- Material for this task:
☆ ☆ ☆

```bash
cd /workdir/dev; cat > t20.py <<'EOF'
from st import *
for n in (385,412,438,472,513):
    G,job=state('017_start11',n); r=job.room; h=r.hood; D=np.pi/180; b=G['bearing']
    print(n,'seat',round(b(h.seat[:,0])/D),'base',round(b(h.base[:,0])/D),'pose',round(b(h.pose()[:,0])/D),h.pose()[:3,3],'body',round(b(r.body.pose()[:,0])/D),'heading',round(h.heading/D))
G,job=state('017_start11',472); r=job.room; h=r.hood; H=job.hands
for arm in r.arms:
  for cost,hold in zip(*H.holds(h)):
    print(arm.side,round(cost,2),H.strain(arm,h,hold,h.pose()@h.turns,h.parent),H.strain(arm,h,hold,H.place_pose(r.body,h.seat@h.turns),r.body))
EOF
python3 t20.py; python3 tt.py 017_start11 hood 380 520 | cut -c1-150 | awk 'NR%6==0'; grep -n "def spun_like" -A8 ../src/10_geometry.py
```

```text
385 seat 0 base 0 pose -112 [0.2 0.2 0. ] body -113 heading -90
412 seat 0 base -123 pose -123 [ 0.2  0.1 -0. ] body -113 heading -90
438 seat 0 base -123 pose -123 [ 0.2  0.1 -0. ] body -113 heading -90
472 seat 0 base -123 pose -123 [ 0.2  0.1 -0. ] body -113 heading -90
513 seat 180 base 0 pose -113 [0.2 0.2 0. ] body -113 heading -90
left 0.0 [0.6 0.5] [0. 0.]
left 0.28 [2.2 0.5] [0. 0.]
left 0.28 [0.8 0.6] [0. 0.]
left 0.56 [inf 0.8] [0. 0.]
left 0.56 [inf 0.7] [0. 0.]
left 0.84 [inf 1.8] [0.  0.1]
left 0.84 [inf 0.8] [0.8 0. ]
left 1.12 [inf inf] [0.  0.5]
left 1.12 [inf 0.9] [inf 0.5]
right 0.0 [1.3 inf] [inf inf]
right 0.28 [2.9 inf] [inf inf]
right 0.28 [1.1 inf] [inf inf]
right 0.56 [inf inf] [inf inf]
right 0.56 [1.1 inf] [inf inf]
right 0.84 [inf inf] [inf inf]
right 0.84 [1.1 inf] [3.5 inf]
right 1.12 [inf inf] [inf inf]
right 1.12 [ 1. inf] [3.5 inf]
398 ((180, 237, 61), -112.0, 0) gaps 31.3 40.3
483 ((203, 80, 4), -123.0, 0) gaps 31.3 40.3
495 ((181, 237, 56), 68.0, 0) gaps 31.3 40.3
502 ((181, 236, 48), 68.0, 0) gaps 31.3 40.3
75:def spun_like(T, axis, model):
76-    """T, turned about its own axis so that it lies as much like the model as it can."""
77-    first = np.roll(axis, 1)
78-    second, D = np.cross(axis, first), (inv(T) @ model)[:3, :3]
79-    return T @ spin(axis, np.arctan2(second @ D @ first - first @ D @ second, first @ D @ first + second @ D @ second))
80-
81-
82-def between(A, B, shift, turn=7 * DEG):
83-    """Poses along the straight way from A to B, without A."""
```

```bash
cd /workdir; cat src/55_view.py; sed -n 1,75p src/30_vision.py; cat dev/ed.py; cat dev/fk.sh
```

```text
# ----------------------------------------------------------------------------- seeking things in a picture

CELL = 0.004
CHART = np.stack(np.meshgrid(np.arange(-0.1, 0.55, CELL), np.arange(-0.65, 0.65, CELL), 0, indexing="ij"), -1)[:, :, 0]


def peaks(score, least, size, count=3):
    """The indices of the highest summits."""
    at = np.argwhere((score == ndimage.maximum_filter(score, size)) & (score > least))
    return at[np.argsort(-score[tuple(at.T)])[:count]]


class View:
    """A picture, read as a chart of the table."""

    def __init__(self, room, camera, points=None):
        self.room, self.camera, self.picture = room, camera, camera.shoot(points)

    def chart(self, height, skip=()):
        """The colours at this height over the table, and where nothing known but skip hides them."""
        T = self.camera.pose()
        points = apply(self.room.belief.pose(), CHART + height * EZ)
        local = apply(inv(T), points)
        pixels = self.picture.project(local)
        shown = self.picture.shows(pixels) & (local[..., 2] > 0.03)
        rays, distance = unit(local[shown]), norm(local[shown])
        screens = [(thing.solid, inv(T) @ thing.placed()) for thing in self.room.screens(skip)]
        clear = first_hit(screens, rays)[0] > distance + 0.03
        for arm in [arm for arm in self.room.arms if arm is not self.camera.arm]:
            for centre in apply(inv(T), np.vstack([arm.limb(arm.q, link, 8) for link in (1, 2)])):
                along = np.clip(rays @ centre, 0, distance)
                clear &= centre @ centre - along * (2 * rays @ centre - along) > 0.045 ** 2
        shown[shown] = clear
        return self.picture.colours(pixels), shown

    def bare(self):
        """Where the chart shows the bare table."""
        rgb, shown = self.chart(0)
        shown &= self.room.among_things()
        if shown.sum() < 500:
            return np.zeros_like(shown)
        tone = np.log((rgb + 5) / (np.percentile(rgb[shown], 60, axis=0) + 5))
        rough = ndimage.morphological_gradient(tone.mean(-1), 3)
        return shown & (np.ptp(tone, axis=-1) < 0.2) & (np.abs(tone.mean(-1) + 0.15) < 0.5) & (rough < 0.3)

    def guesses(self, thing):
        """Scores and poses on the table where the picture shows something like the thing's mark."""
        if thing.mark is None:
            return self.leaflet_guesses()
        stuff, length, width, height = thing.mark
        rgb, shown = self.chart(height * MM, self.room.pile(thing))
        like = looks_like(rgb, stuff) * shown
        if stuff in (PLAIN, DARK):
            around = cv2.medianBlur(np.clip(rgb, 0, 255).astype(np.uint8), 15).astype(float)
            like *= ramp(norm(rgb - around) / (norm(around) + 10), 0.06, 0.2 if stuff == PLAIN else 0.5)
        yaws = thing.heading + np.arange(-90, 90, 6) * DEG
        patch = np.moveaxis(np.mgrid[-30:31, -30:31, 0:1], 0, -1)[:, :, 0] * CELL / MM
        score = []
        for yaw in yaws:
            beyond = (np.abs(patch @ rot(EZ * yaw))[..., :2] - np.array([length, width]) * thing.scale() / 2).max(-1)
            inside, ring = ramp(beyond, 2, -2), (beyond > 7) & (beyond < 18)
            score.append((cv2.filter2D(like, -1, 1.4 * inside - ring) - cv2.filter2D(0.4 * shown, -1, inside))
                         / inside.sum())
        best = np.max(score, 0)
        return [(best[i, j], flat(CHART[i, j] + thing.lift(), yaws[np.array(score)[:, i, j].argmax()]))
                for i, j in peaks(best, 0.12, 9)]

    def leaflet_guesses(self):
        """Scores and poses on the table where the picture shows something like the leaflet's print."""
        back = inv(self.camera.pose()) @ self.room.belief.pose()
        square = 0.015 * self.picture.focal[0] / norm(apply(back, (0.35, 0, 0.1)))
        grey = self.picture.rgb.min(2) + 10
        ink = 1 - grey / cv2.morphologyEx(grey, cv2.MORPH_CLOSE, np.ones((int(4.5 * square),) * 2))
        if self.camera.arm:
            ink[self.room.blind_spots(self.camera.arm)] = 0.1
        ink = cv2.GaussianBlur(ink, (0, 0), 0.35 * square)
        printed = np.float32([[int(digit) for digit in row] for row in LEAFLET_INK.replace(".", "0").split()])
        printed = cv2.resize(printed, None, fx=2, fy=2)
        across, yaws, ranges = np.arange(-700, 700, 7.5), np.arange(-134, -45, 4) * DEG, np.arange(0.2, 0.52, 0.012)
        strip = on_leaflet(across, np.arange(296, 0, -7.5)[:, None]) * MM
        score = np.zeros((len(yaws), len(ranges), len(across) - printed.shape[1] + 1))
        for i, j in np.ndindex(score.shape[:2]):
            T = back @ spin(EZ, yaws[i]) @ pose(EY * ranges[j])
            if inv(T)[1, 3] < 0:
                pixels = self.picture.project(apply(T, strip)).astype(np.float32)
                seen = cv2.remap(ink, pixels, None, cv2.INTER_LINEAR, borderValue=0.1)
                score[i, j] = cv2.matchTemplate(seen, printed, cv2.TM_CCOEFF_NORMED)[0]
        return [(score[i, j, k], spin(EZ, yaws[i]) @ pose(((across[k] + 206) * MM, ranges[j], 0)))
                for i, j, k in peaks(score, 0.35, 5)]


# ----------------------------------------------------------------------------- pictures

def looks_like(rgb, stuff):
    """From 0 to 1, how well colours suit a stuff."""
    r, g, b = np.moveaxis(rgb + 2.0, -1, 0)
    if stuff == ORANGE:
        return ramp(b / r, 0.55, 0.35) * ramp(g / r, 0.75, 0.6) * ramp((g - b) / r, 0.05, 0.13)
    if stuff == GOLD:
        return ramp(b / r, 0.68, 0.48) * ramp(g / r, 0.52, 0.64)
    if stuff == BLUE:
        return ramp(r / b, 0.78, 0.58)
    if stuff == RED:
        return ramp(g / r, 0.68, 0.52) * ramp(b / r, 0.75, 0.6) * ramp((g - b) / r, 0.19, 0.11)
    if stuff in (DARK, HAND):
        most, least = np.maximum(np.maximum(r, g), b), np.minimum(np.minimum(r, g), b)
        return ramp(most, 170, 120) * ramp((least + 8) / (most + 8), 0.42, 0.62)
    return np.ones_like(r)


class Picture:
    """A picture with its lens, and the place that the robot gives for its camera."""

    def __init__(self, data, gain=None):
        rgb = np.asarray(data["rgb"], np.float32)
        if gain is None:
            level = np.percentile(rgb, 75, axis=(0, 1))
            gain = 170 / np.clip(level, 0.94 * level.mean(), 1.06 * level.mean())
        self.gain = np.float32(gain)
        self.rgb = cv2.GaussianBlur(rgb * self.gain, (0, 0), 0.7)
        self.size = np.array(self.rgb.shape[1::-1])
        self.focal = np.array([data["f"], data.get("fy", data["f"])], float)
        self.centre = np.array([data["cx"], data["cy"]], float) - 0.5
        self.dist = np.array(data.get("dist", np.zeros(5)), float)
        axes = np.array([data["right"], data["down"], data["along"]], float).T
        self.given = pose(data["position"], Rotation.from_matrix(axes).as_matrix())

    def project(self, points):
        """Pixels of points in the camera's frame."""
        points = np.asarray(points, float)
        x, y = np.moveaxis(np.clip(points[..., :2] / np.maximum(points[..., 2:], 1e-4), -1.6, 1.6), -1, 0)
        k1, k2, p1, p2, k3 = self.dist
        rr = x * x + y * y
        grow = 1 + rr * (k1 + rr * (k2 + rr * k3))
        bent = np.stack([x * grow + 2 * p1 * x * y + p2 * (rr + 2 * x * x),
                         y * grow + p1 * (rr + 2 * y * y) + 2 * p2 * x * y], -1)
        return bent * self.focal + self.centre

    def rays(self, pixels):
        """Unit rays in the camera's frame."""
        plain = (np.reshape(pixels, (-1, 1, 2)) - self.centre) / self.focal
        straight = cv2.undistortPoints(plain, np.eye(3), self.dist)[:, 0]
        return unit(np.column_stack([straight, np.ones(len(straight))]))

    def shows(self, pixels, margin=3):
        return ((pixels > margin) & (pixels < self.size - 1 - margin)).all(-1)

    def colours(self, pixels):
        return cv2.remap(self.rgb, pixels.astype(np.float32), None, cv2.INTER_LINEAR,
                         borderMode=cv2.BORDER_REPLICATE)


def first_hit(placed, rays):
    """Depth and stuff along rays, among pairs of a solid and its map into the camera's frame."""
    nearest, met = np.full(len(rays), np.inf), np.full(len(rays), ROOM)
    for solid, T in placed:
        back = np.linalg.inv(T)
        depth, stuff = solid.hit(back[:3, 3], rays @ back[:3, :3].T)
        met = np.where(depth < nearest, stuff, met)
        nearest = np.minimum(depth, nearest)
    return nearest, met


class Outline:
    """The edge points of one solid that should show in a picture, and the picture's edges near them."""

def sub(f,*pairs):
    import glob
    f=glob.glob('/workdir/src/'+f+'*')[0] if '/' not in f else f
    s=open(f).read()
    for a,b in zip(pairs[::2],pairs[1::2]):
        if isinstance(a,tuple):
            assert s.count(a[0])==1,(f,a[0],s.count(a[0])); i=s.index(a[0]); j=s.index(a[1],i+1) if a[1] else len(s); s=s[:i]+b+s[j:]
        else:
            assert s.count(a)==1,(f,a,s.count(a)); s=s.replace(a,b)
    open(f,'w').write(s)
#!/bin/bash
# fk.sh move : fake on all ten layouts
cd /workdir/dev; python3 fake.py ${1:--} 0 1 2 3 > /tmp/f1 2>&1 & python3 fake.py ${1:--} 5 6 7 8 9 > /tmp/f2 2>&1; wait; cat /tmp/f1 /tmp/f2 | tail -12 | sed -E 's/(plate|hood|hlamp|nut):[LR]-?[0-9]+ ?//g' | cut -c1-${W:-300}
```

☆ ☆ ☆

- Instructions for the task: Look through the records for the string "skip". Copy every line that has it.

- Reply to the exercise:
    def chart(self, height, skip=()):
        """The colours at this height over the table, and where nothing known but skip hides them."""
        screens = [(thing.solid, inv(T) @ thing.placed()) for thing in self.room.screens(skip)]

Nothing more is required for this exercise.